In considering this part of the controversy, two questions arise: 1. Was he, together with his family, free in Missouri by reason of the stay in the territory of the United States herein before mentioned? And 2. If they were not, is Scott himself free by reason of his removal to Rock Island, in the State of Illinois, as stated in the above admissions?

. . . Thus the rights of property are united with the rights of person, and placed on the same ground by the fifth amendment to the constitution, which provides that no person shall be deprived of life, liberty, and property, without due process of law. And an act of congress which deprives a citizen of the United States of his liberty or property, merely because he came himself or brought his property into a particular territory of the United States, and who had committed no offense against the laws, could hardly be dignified with the name of due process of law.

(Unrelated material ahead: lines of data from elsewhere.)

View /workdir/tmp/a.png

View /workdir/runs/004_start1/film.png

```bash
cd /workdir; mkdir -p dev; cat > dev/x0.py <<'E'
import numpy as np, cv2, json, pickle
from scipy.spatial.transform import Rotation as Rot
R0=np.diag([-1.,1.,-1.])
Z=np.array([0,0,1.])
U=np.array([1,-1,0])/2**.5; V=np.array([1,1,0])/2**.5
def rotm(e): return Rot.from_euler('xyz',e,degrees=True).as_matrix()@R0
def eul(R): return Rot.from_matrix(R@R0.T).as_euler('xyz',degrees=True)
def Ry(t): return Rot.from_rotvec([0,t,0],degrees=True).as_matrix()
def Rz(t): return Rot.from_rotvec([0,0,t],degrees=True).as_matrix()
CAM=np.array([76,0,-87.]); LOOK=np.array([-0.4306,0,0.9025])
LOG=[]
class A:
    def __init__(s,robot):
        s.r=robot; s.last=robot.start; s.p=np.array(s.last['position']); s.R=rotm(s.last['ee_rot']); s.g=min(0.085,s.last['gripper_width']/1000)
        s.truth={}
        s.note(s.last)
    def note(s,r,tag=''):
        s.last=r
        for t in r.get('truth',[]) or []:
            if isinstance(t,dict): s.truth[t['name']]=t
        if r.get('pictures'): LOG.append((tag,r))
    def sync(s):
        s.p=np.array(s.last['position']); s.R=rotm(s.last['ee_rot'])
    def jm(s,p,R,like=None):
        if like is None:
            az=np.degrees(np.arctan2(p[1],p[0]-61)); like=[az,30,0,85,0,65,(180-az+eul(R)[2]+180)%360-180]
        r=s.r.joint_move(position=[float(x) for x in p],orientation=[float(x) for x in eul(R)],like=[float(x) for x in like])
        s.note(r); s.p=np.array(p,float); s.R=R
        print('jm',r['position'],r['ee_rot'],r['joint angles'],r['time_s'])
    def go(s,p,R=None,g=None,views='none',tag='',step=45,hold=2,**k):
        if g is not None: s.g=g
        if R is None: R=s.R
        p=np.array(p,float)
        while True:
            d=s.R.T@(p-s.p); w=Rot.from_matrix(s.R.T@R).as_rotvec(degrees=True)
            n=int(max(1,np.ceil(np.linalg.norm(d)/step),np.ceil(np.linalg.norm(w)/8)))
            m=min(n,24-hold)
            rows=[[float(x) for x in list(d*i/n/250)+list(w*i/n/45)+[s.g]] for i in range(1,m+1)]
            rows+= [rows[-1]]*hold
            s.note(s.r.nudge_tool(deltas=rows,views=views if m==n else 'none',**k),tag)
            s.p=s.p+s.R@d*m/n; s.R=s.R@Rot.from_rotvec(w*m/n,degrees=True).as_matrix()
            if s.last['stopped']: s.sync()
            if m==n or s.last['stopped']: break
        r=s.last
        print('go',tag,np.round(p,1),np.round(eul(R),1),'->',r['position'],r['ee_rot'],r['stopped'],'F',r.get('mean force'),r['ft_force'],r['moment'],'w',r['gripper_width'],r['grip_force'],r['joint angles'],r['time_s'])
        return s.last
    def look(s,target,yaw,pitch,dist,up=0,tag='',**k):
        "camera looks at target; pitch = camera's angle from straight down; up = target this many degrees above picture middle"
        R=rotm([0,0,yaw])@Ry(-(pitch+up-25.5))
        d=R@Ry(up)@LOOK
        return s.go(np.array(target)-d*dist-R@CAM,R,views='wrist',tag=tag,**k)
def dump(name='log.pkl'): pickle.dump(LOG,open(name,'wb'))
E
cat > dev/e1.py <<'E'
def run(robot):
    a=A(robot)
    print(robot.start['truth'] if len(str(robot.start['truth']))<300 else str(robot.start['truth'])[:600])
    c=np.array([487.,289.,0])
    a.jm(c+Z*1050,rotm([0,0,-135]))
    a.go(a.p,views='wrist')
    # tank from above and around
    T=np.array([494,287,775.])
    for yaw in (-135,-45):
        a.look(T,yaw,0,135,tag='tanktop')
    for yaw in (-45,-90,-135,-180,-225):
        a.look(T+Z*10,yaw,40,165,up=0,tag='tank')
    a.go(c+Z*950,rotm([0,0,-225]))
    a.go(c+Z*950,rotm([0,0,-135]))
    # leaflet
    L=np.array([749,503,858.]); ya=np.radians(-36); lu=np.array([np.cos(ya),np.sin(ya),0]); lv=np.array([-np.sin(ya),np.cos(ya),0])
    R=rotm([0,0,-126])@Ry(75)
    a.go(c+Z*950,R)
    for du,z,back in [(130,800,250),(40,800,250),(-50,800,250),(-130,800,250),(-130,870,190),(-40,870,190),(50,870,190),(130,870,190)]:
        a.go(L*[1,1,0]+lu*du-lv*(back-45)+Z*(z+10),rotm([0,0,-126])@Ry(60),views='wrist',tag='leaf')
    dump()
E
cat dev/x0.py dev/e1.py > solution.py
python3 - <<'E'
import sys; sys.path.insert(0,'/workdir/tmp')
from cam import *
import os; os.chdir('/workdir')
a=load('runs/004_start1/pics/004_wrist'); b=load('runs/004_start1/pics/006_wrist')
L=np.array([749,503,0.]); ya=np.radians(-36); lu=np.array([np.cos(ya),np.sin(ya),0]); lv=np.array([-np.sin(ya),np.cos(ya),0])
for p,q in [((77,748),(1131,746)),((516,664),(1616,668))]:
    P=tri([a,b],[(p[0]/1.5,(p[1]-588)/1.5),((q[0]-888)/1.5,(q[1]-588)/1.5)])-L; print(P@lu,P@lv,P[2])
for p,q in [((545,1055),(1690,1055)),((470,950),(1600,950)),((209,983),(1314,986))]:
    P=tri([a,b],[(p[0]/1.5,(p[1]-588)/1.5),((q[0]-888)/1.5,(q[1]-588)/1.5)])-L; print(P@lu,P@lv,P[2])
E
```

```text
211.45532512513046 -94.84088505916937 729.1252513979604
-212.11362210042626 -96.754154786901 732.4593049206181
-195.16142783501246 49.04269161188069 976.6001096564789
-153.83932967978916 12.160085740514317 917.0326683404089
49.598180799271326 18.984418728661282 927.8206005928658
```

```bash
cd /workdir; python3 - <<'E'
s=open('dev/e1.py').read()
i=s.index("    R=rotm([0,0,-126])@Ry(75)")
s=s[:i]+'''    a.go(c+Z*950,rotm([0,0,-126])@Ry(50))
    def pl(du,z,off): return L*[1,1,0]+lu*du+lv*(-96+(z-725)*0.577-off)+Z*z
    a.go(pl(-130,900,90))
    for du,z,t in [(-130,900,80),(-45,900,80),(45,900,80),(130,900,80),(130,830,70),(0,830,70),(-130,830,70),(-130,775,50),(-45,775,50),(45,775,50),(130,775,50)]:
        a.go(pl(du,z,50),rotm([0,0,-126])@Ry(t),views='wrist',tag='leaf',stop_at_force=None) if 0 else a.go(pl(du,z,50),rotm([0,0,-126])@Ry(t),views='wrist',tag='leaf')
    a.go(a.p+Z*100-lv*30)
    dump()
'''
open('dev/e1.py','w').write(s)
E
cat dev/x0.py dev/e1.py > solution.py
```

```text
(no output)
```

. . . And if the constitution recognizes the right of property of the master in a slave, and makes no distinction between that description of property and other property owned by a citizen, no tribunal, acting under the authority of the United States, whether it be legislative, executive, or judicial, has a right to draw such a distinction, or deny to it the benefit of the provisions and guarantees which have been provided for the protection of private property against the encroachments of the government.

Upon these considerations, it is the opinion of the court that the act of congress which prohibited a citizen from holding and owning property of this kind in the territory of the United States north of the line therein mentioned, is not warranted by the constitution, and is therefore void; and that neither Dred Scott himself, nor any of his family, were made free by being carried into this territory. . . .


[From Dred Scott v. Sandford (19 Havard 393).]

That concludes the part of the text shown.